A light glowed in the kitchen window, bright as a beacon, another up in the high tower—Darlington’s bedroom. She remembered his body curled against hers, the cloudy panes of the narrow window, the sea of black branches below, the dark woods separating Black Elm from the world outside.

Hurriedly, Alex turned off the headlights and the engine. If someone was here, if something was here, she didn’t want to scare it away.

Her boots on the gravel drive sounded impossibly loud but she wasn’t sneaking—no, she wasn’t sneaking; she was just walking up to the kitchen door. She had the keys in her hand. She was welcome here.

It could be his mom or dad, she told herself. She didn’t know much about Darlington’s family, but he had to have one. Another relative. Someone else Sandow had hired to look after the place when Dawes was busy.

All of those things were more likely, but … He’s here, her heart insisted, pounding so hard in her chest she had to pause at the door, make herself breathe more steadily. He’s here. The thought pulled her along like a child who had hold of her sleeve.

She peered in through the window, safe in the dark. The kitchen was all warm wood and patterned blue tiles—the tiles are Delft—a big brick hearth and copper pots gleaming from their hooks. Mail was stacked on the kitchen island, as if someone had been in the middle of sorting it. He’s here.

Alex thought of knocking, fumbled with the keys instead. The second one turned in the lock. She entered, gently shut the door behind her. The merry light of the kitchen was warm, welcoming, reflected back in flat copper pans, caught in the creamy green enamel of the stove that someone had installed in the fifties.

“Hello?” she said, her voice a breath.

The sound of the keys dropping onto the counter made an unexpectedly loud jangle. Alex stood guiltily in the middle of the kitchen, waiting for someone to chastise her, maybe even the house. But this was not the mansion on Orange with its hopeful creaks and disapproving sighs. Darlington had been the life of this place, and without him the house felt huge and empty, a shipwreck hull.

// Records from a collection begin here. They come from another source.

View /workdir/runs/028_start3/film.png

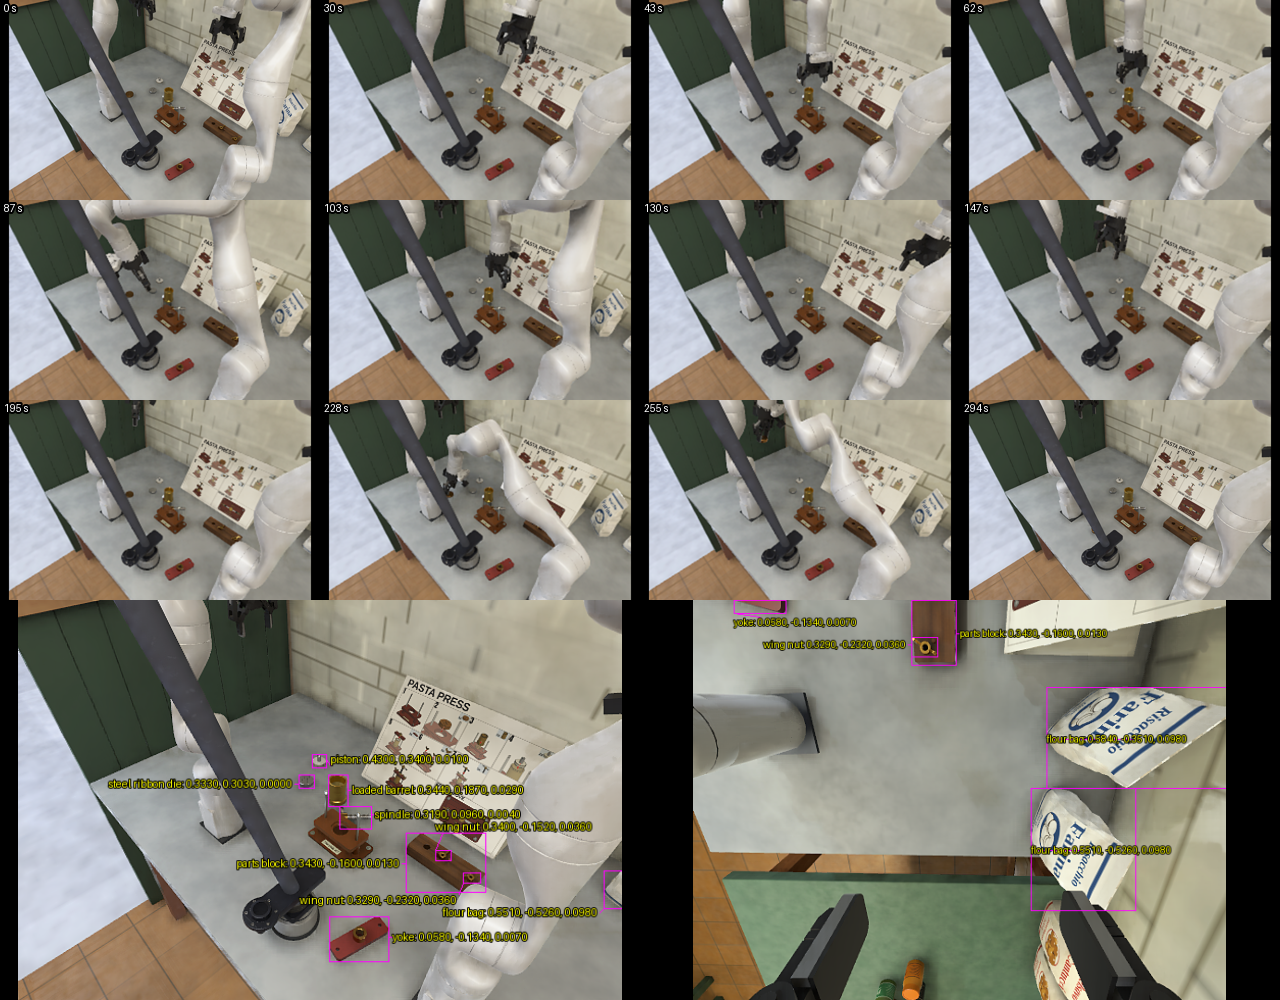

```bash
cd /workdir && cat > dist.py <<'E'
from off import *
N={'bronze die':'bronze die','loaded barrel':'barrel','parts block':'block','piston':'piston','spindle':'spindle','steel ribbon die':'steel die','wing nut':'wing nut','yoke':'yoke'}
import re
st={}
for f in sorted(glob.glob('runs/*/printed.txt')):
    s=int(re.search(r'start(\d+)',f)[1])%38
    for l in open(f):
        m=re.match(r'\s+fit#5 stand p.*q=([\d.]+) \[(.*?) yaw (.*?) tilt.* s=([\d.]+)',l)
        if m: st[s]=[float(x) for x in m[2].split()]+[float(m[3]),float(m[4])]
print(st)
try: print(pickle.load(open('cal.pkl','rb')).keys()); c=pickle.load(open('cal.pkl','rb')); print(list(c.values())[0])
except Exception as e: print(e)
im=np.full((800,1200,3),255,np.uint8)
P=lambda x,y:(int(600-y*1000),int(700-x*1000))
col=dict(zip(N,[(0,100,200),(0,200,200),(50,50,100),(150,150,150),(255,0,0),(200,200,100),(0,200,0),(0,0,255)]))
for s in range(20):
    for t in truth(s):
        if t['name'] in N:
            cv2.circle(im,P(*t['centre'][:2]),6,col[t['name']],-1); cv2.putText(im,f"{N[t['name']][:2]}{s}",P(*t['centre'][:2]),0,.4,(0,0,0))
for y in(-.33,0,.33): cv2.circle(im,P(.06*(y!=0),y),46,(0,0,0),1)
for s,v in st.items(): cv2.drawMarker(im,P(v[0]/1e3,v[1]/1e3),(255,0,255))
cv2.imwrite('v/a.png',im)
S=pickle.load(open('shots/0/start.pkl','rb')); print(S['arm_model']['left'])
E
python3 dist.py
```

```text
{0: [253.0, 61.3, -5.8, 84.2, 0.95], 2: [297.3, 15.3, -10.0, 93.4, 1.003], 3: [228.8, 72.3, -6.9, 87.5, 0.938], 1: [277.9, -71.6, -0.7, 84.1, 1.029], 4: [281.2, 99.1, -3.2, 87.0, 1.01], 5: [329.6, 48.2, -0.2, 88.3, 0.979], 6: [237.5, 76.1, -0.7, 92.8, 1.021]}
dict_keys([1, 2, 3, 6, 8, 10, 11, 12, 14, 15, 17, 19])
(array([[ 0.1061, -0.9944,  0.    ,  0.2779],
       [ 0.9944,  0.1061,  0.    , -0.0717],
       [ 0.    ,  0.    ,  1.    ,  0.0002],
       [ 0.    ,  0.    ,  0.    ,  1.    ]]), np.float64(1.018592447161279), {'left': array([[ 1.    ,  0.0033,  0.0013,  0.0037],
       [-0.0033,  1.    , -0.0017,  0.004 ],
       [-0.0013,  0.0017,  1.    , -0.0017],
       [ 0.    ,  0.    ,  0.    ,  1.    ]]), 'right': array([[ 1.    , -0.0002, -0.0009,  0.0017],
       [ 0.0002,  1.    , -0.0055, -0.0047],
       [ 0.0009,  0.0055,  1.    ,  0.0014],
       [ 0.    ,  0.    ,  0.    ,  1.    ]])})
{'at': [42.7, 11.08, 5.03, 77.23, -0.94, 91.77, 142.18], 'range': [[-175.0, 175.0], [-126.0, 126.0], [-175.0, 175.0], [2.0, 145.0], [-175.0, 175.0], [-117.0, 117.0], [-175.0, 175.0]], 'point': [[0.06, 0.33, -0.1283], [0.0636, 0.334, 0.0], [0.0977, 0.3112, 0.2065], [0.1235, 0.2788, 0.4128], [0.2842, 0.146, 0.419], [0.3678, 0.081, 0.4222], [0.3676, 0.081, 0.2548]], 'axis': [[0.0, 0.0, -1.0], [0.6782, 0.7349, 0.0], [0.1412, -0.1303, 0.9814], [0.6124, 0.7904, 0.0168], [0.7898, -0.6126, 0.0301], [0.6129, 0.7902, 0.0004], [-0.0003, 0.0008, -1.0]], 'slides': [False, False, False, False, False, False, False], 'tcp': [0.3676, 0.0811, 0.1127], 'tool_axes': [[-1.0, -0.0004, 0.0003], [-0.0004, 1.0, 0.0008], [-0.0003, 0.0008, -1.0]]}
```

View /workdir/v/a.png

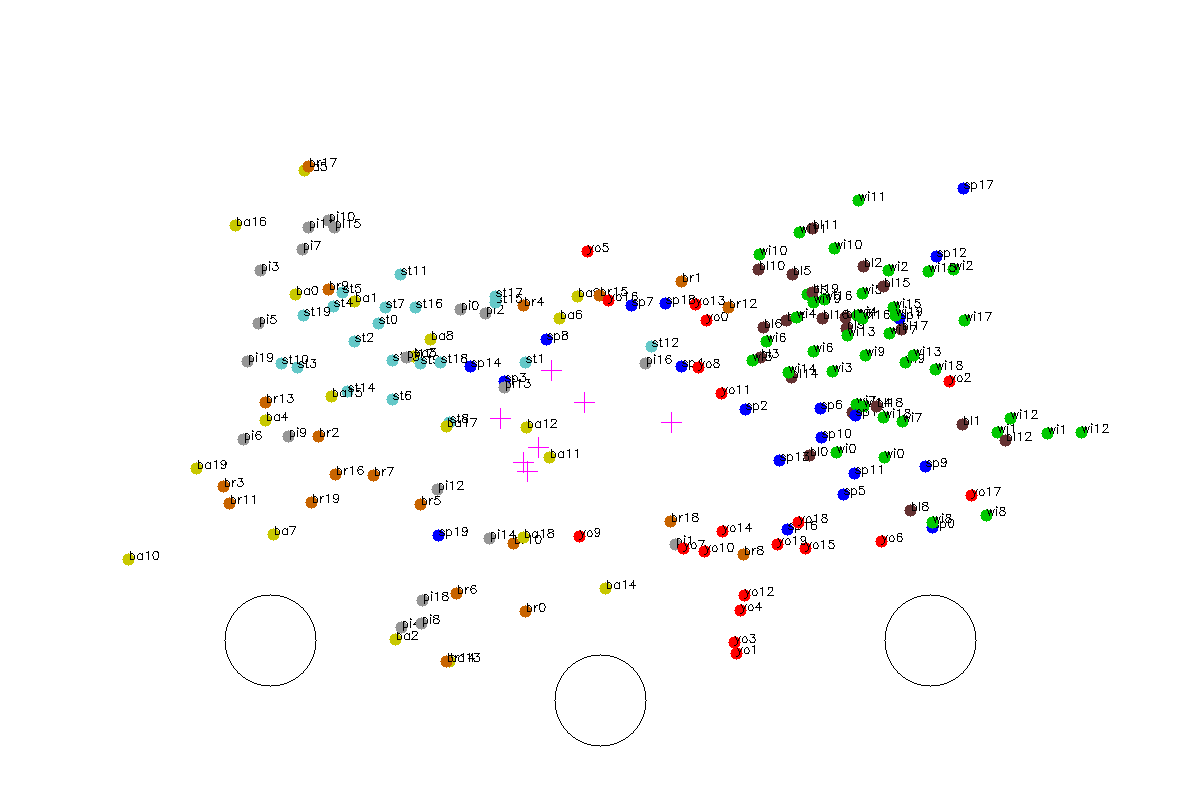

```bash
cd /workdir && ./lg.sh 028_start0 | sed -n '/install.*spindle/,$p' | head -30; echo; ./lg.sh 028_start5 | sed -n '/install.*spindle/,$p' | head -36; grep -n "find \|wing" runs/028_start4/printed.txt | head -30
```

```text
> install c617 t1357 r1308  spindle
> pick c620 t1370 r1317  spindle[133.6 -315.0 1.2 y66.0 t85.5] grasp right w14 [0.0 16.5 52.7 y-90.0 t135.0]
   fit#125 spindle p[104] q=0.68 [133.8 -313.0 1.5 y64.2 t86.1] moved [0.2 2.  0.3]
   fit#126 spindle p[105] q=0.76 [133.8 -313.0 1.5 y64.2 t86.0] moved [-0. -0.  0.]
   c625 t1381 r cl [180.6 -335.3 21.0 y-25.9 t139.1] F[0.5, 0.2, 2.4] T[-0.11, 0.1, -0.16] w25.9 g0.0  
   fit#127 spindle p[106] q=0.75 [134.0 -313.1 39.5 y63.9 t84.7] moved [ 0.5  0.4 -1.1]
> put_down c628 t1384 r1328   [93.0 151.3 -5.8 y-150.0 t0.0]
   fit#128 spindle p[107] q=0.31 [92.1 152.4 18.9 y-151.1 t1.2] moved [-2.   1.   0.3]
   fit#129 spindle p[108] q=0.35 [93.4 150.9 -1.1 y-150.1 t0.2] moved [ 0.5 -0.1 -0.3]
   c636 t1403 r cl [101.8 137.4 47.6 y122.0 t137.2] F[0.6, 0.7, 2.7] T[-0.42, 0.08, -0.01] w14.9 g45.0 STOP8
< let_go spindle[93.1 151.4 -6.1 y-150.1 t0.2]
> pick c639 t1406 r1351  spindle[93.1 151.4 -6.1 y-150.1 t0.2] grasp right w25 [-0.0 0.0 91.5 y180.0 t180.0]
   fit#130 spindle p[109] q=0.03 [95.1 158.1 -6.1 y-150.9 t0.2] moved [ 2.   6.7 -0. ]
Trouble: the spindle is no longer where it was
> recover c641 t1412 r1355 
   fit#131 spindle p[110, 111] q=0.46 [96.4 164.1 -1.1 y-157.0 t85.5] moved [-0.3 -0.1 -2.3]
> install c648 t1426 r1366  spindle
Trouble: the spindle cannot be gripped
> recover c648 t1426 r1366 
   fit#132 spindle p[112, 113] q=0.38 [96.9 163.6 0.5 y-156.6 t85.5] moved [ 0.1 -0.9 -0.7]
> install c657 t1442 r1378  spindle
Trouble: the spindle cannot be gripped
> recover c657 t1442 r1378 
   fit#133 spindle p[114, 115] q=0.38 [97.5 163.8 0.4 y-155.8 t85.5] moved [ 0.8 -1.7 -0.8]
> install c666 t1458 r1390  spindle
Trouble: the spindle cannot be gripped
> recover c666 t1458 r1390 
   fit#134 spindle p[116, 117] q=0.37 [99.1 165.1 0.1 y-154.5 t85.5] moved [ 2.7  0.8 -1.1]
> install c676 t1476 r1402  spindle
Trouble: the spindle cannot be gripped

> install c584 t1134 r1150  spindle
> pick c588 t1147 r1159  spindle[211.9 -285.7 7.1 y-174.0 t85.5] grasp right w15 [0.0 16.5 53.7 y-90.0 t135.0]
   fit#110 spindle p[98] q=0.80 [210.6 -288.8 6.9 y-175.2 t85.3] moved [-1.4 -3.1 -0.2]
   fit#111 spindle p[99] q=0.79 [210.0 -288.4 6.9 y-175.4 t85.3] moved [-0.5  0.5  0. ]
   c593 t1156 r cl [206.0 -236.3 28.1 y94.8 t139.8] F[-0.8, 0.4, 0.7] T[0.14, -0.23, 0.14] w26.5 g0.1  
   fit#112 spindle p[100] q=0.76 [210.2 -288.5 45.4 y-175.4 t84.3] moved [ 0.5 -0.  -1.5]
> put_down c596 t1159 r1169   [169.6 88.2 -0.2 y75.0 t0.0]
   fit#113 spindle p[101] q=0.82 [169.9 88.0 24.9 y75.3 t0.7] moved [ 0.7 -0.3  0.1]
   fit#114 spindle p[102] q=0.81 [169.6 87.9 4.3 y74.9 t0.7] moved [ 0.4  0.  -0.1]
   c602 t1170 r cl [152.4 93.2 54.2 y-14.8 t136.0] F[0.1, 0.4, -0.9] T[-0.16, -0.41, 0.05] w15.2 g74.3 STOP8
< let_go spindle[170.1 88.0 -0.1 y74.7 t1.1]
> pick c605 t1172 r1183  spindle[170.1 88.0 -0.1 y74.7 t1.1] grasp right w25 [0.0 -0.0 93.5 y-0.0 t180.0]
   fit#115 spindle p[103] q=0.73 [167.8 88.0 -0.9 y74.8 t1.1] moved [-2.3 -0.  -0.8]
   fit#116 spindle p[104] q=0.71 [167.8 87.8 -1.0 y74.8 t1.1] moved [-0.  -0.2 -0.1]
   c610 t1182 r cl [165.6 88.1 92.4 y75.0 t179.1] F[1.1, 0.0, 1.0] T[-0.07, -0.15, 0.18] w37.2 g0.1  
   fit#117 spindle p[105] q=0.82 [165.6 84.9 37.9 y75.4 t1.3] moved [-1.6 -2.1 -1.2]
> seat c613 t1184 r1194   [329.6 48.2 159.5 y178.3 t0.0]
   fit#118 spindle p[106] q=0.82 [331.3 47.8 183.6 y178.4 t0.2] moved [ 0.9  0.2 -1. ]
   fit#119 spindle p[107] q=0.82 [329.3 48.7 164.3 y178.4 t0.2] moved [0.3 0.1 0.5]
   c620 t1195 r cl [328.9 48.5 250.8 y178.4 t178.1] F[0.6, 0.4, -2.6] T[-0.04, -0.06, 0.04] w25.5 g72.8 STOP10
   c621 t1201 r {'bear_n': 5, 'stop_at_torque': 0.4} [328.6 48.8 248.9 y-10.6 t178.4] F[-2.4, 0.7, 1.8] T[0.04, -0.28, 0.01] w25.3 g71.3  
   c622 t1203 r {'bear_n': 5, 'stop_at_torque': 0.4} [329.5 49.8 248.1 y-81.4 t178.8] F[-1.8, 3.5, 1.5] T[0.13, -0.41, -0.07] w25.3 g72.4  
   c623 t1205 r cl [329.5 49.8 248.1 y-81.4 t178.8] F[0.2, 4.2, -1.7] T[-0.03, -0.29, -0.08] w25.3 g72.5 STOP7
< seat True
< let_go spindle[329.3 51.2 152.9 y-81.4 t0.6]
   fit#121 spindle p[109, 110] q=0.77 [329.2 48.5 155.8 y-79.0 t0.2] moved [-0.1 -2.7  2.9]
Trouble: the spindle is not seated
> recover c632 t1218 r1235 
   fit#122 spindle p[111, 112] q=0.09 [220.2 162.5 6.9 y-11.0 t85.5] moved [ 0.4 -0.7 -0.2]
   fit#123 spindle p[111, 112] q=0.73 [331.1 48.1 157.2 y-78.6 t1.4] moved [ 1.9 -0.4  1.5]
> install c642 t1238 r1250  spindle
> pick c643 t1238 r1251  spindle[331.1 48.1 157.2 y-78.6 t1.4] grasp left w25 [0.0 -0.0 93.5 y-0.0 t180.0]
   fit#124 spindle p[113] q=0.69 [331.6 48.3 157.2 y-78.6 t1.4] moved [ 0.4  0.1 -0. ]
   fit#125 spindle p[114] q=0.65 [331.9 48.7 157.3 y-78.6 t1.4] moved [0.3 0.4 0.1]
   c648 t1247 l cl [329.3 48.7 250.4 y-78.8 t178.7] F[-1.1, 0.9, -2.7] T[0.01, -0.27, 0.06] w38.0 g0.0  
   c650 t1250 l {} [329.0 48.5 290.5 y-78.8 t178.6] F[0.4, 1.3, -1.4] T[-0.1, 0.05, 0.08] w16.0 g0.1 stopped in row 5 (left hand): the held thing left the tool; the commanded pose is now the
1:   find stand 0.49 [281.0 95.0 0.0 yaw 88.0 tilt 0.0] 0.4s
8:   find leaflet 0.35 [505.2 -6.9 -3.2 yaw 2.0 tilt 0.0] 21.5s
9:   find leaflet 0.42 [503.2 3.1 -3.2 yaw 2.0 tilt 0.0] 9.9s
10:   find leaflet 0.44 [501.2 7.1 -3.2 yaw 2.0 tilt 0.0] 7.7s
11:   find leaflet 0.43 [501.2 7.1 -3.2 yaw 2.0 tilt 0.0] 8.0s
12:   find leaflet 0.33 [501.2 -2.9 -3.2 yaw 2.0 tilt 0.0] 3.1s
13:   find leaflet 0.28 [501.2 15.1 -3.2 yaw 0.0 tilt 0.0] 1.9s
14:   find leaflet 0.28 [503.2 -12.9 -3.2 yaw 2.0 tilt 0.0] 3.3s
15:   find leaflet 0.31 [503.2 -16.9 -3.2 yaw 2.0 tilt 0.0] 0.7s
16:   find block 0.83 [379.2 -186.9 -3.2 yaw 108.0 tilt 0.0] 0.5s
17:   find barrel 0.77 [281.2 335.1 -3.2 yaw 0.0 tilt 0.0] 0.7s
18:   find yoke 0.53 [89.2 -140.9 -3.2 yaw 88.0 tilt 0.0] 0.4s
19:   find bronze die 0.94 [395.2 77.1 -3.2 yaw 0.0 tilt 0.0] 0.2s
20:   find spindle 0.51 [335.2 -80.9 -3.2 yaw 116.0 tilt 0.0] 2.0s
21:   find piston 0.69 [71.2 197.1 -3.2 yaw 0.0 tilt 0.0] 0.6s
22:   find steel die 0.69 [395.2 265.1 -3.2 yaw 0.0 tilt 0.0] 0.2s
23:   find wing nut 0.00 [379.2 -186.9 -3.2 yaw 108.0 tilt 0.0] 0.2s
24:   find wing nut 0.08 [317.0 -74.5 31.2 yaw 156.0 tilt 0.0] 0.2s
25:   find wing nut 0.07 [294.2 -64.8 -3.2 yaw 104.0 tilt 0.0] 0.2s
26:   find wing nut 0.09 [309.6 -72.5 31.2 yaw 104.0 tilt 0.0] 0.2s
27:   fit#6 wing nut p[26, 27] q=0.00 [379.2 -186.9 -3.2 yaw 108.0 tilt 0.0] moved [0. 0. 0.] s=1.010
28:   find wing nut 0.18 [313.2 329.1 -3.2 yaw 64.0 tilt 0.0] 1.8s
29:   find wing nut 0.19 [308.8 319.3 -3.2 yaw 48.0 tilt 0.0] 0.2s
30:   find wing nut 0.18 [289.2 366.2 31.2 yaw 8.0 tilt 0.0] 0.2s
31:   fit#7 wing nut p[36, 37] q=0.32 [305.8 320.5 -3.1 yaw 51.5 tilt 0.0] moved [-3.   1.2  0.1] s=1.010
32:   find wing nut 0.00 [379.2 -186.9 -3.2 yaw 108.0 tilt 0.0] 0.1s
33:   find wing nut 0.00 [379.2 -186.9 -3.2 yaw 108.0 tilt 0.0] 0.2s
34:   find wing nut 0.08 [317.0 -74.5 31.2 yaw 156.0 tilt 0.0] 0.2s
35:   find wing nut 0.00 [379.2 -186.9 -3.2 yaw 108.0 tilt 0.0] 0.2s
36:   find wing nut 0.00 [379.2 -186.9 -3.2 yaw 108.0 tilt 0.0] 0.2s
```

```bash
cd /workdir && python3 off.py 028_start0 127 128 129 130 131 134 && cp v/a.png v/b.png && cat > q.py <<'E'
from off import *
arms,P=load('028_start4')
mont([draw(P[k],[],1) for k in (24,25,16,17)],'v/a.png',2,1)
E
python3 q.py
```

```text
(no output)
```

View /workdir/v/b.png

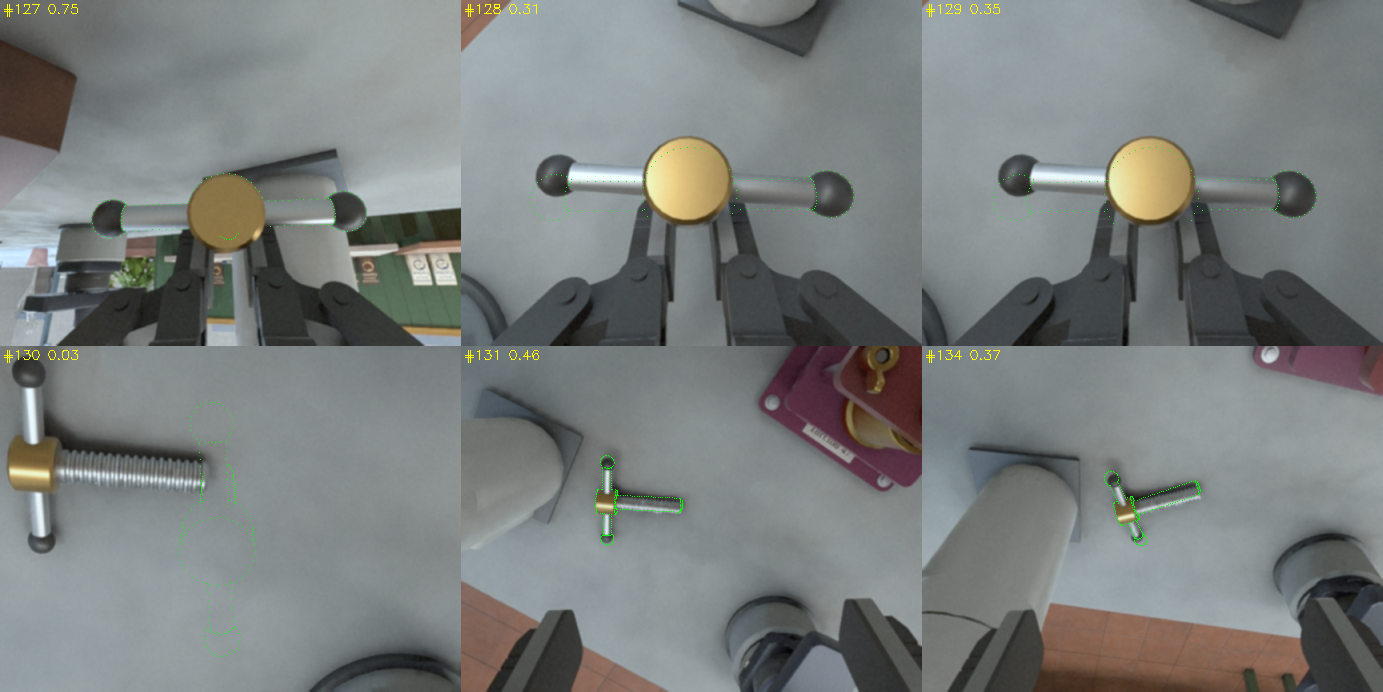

Ever since that night at Rosenfeld Hall, Alex would catch herself hoping that maybe this was all a test, one given to every Lethe House apprentice, and that Dawes and Sandow and Turner were all in on it. Darlington was in his third-floor bedroom hiding out right now. He’d heard the car in the driveway. He’d raced up the stairs and was huddling there, in the dark, waiting for her to leave. The murder could be part of it too. There was no dead girl. Tara

Hutchins would come waltzing down the stairs herself when this was all over. They just had to be sure Alex could handle something serious on her own.

It was absurd. Even so, that voice persisted: He’s here.

Sandow had said he might still be alive, that they could bring him back. He’d said all they needed was a new moon, the right magic, and everything would be the way it had been before. But maybe Darlington had found his own way back. He could do anything. He could do this.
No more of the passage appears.